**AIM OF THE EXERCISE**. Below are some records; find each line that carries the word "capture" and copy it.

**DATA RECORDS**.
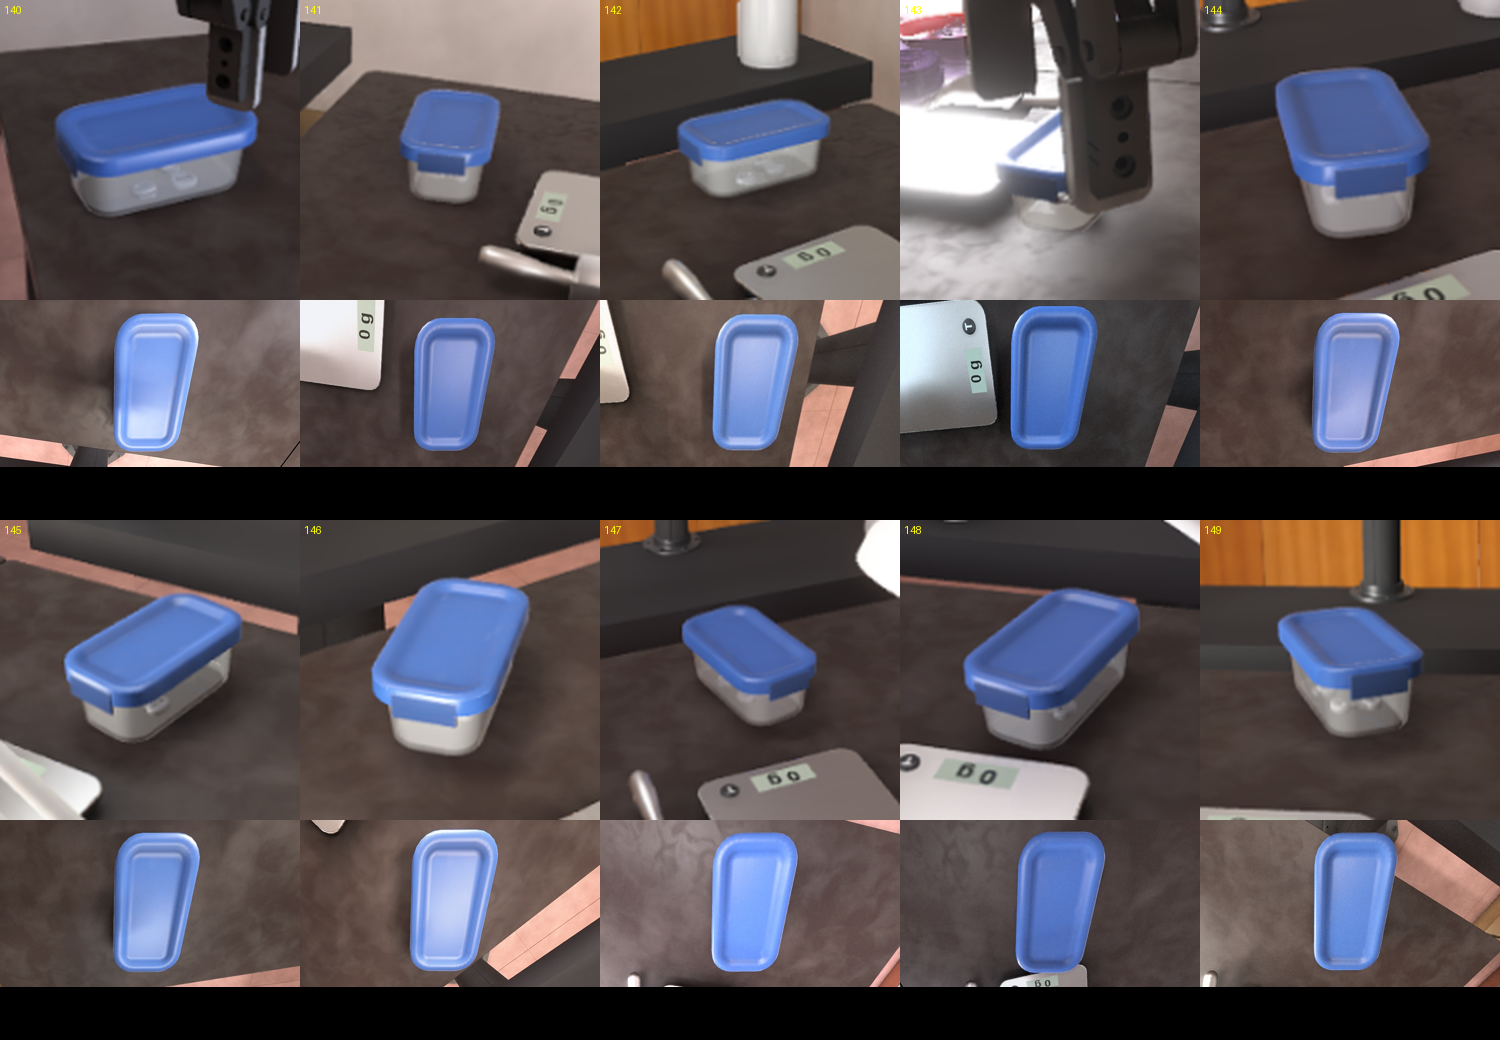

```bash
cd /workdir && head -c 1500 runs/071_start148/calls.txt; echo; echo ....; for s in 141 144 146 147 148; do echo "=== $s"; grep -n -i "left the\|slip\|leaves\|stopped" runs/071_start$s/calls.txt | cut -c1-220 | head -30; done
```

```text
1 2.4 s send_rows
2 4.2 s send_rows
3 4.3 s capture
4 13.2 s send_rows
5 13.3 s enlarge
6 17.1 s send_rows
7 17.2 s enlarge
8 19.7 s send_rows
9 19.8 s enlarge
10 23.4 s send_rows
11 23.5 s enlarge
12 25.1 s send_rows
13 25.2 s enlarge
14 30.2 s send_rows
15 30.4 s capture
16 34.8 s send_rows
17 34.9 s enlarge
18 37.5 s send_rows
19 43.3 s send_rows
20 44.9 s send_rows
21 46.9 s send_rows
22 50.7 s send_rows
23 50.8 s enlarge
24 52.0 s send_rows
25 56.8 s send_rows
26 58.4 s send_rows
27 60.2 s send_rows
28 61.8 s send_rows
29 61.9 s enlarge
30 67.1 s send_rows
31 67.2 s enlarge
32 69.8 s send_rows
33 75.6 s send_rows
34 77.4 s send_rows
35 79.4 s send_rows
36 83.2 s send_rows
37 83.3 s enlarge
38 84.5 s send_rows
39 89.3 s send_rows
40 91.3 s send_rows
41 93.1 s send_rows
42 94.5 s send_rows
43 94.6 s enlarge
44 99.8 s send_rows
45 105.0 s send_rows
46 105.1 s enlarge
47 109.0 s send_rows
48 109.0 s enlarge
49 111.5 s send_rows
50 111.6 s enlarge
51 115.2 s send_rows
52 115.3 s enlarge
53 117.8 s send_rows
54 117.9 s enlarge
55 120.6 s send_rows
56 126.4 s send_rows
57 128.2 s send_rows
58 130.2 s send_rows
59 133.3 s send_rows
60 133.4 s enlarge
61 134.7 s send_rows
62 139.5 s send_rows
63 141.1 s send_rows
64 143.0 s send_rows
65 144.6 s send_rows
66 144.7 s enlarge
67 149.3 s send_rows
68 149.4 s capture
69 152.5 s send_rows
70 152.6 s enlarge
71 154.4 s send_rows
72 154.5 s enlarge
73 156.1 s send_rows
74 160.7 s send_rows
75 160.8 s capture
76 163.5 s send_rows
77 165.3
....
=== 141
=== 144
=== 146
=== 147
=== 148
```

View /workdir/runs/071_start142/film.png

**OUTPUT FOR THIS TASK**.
3 4.3 s capture
15 30.4 s capture
68 149.4 s capture
75 160.8 s capture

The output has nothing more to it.